Frammenti raccolti nel passato quindi, manifesti di una realtà che non esiste più, del giorno che va oltre, pensiamo all’apertura di Blooming o a Flower girl tanto per dare l’idea di cambiamento, passando poi per le dilatazioni di Supernova e The River; una libertà voluta e ricercata una libertà da coltivare giorno dopo giorno, attimo dopo attimo senza attese e soprattutto senza rimpianti, una sostanza che si modella con il tempo e che ci rende liberi solo se lo vogliamo.

Mosé Santamaria – #Risorse Umane (DischiSovietStudio)

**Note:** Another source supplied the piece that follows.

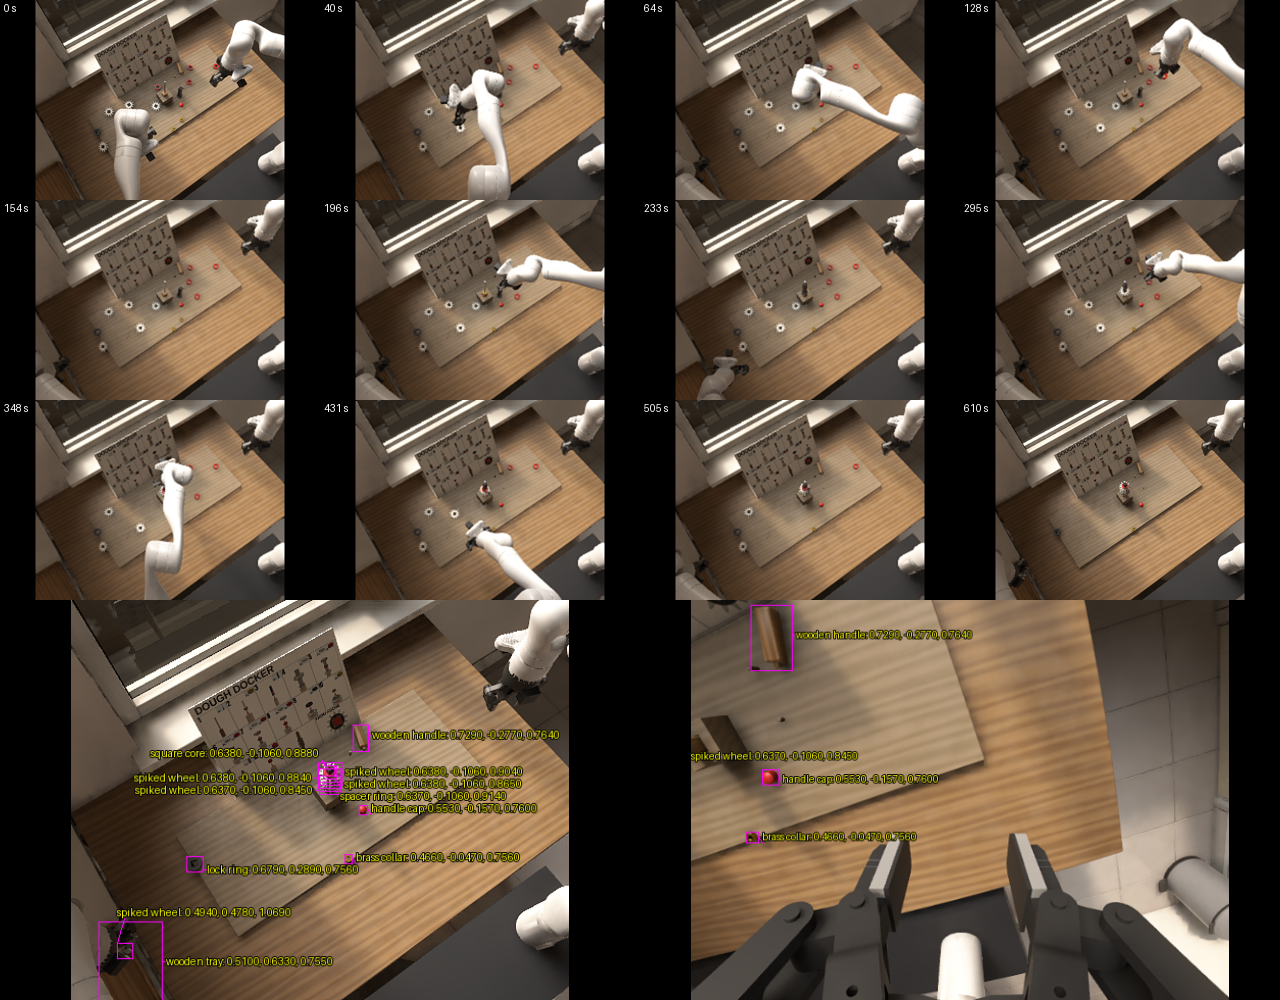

Mosé Santamaria è un cantautore elettronico che si spoglia e mette a nudo la propria capacità nel far conoscere il suo mondo, incastrato tra il sogno e la realtà, raccontandosi in bilico tra un Finardi che incontra in un pomeriggio di pioggia sull’asfalto, Francesco Bianconi, tra ritmi sincopati e radiofonicità anni ’80 con una voce che si esalta nei toni più scuri e portando a casa una prova che si staglia nell’orizzonte della sperimentazione.

Un disco dai racconti vivi con riferimenti culturali accesi a ricoprire lo spazio che coesiste tra reale e fantastico, tra vero e immaginato, conquistando l’ascoltatore attraverso le continue immagini non proprio nitide di una Lomo sovietica cristallizzata.

Un album fatto di tessuti umani e sociali, un sovrapporre la memoria calandola nell’epoca in cui viviamo, dove il domandarsi se quello che facciamo serve solo per alterare lo stato di percezione del nostro mondo.

Mosé in questo riesce nella prova di proporre attimi di luce nel buio che avanza.